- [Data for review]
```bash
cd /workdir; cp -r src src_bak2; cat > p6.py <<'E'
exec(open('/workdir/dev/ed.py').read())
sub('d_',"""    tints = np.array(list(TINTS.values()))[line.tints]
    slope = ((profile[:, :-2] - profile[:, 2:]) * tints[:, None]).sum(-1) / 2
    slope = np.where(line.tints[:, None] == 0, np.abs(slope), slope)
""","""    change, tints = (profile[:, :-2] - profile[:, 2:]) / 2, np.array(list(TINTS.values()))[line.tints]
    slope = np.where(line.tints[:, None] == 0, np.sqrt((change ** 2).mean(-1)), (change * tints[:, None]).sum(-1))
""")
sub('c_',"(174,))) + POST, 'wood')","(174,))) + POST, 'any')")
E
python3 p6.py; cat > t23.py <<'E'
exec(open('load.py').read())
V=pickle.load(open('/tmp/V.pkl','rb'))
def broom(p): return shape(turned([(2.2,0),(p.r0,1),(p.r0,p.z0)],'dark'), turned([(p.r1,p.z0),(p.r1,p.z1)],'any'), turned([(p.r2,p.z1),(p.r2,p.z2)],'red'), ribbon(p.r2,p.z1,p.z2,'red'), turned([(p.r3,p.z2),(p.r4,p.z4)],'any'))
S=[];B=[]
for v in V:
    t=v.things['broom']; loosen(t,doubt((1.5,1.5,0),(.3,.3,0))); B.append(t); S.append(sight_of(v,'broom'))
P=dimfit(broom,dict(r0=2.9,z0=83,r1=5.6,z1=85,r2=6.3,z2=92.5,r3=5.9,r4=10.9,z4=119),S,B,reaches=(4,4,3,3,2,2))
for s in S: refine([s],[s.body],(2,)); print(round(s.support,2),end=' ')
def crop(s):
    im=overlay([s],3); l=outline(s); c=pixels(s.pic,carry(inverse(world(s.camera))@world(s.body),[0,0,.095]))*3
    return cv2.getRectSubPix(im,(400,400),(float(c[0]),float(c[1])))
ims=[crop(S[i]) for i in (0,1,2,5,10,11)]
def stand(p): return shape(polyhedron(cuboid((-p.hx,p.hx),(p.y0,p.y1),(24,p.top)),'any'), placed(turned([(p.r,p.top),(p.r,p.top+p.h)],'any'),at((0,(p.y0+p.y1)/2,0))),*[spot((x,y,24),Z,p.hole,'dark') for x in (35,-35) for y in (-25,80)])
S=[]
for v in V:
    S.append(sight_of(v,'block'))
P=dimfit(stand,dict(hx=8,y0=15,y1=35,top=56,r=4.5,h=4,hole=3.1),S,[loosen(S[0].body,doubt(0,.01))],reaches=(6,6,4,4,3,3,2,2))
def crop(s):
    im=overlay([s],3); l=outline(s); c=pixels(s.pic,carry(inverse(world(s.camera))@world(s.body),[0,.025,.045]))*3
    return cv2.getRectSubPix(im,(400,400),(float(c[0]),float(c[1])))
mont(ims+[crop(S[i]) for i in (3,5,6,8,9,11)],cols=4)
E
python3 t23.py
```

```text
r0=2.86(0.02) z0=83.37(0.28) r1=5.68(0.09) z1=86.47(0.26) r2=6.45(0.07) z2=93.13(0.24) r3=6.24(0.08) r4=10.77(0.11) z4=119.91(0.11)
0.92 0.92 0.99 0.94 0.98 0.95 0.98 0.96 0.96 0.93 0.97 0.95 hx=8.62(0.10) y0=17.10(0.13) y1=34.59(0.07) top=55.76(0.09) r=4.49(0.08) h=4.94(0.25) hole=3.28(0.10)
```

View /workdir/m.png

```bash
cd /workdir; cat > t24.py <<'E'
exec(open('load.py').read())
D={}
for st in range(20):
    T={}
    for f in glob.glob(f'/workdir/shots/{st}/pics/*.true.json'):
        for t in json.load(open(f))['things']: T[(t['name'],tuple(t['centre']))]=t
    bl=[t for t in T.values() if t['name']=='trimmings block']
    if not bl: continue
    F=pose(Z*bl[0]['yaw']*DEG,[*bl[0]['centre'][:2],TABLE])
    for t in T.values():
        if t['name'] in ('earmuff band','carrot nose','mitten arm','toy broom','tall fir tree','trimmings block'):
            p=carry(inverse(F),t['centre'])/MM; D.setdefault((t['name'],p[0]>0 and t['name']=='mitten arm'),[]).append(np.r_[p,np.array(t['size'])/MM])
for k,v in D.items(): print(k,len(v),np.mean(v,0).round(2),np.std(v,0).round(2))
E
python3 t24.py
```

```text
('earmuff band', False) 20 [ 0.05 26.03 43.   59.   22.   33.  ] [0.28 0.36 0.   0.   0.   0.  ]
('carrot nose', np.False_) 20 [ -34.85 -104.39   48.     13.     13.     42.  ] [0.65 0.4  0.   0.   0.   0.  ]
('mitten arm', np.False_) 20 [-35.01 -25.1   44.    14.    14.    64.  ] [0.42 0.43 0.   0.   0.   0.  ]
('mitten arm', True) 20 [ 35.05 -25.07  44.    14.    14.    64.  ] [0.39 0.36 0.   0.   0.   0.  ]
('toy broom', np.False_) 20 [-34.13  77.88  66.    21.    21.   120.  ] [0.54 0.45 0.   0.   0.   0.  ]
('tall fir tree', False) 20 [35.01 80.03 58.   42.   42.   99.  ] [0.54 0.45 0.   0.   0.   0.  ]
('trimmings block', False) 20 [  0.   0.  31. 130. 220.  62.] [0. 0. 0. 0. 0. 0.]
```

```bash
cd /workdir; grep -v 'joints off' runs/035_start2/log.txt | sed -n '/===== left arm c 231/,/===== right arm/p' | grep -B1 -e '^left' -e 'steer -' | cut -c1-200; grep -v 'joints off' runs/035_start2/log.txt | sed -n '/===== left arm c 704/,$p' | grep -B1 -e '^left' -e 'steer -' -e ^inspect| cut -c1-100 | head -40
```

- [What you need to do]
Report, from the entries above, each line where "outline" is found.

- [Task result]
    im=overlay([s],3); l=outline(s); c=pixels(s.pic,carry(inverse(world(s.camera))@world(s.body),[0,0,.095]))*3
    im=overlay([s],3); l=outline(s); c=pixels(s.pic,carry(inverse(world(s.camera))@world(s.body),[0,.025,.045]))*3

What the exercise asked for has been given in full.